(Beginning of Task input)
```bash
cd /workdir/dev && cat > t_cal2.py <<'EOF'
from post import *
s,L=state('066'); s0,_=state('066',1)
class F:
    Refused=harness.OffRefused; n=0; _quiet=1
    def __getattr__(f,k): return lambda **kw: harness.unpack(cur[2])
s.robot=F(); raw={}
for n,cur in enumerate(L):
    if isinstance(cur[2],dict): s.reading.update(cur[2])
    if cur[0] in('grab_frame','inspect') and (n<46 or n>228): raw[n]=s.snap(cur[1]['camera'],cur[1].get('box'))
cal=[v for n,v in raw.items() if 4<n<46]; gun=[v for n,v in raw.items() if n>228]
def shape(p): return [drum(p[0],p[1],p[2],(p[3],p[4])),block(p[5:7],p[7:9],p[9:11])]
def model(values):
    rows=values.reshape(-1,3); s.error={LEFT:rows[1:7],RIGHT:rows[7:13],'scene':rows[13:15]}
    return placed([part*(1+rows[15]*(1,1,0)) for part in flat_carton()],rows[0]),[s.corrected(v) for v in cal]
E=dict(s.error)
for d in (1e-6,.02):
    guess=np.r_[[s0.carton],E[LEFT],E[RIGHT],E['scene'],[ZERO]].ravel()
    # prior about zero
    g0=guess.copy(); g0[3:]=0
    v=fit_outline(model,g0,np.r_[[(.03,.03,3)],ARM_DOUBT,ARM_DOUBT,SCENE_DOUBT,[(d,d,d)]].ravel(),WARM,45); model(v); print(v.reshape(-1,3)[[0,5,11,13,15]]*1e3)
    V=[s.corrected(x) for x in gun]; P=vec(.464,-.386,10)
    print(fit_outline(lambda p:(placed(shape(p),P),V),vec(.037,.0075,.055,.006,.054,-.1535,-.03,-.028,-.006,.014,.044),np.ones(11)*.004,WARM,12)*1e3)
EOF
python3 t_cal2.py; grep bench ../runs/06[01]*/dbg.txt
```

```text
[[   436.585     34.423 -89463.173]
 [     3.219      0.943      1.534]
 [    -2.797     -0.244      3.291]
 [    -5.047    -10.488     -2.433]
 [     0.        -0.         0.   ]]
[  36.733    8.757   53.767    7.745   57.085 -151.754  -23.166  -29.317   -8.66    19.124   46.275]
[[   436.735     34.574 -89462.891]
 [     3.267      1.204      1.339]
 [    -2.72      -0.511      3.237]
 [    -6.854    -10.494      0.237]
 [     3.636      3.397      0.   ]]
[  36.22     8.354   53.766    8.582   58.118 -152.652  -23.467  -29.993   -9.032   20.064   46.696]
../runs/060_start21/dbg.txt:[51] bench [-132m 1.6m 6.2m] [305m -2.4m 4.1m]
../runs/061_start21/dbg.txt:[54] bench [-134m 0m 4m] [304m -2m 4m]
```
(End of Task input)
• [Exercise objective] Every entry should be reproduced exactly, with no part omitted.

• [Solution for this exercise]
```bash
cd /workdir/dev && cat > t_cal2.py <<'EOF'
from post import *
s,L=state('066'); s0,_=state('066',1)
class F:
    Refused=harness.OffRefused; n=0; _quiet=1
    def __getattr__(f,k): return lambda **kw: harness.unpack(cur[2])
s.robot=F(); raw={}
for n,cur in enumerate(L):
    if isinstance(cur[2],dict): s.reading.update(cur[2])
    if cur[0] in('grab_frame','inspect') and (n<46 or n>228): raw[n]=s.snap(cur[1]['camera'],cur[1].get('box'))
cal=[v for n,v in raw.items() if 4<n<46]; gun=[v for n,v in raw.items() if n>228]
def shape(p): return [drum(p[0],p[1],p[2],(p[3],p[4])),block(p[5:7],p[7:9],p[9:11])]
def model(values):
    rows=values.reshape(-1,3); s.error={LEFT:rows[1:7],RIGHT:rows[7:13],'scene':rows[13:15]}
    return placed([part*(1+rows[15]*(1,1,0)) for part in flat_carton()],rows[0]),[s.corrected(v) for v in cal]
E=dict(s.error)
for d in (1e-6,.02):
    guess=np.r_[[s0.carton],E[LEFT],E[RIGHT],E['scene'],[ZERO]].ravel()
    # prior about zero
    g0=guess.copy(); g0[3:]=0
    v=fit_outline(model,g0,np.r_[[(.03,.03,3)],ARM_DOUBT,ARM_DOUBT,SCENE_DOUBT,[(d,d,d)]].ravel(),WARM,45); model(v); print(v.reshape(-1,3)[[0,5,11,13,15]]*1e3)
    V=[s.corrected(x) for x in gun]; P=vec(.464,-.386,10)
    print(fit_outline(lambda p:(placed(shape(p),P),V),vec(.037,.0075,.055,.006,.054,-.1535,-.03,-.028,-.006,.014,.044),np.ones(11)*.004,WARM,12)*1e3)
EOF
python3 t_cal2.py; grep bench ../runs/06[01]*/dbg.txt
```

```text
[[   436.585     34.423 -89463.173]
 [     3.219      0.943      1.534]
 [    -2.797     -0.244      3.291]
 [    -5.047    -10.488     -2.433]
 [     0.        -0.         0.   ]]
[  36.733    8.757   53.767    7.745   57.085 -151.754  -23.166  -29.317   -8.66    19.124   46.275]
[[   436.735     34.574 -89462.891]
 [     3.267      1.204      1.339]
 [    -2.72      -0.511      3.237]
 [    -6.854    -10.494      0.237]
 [     3.636      3.397      0.   ]]
[  36.22     8.354   53.766    8.582   58.118 -152.652  -23.467  -29.993   -9.032   20.064   46.696]
../runs/060_start21/dbg.txt:[51] bench [-132m 1.6m 6.2m] [305m -2.4m 4.1m]
../runs/061_start21/dbg.txt:[54] bench [-134m 0m 4m] [304m -2m 4m]
```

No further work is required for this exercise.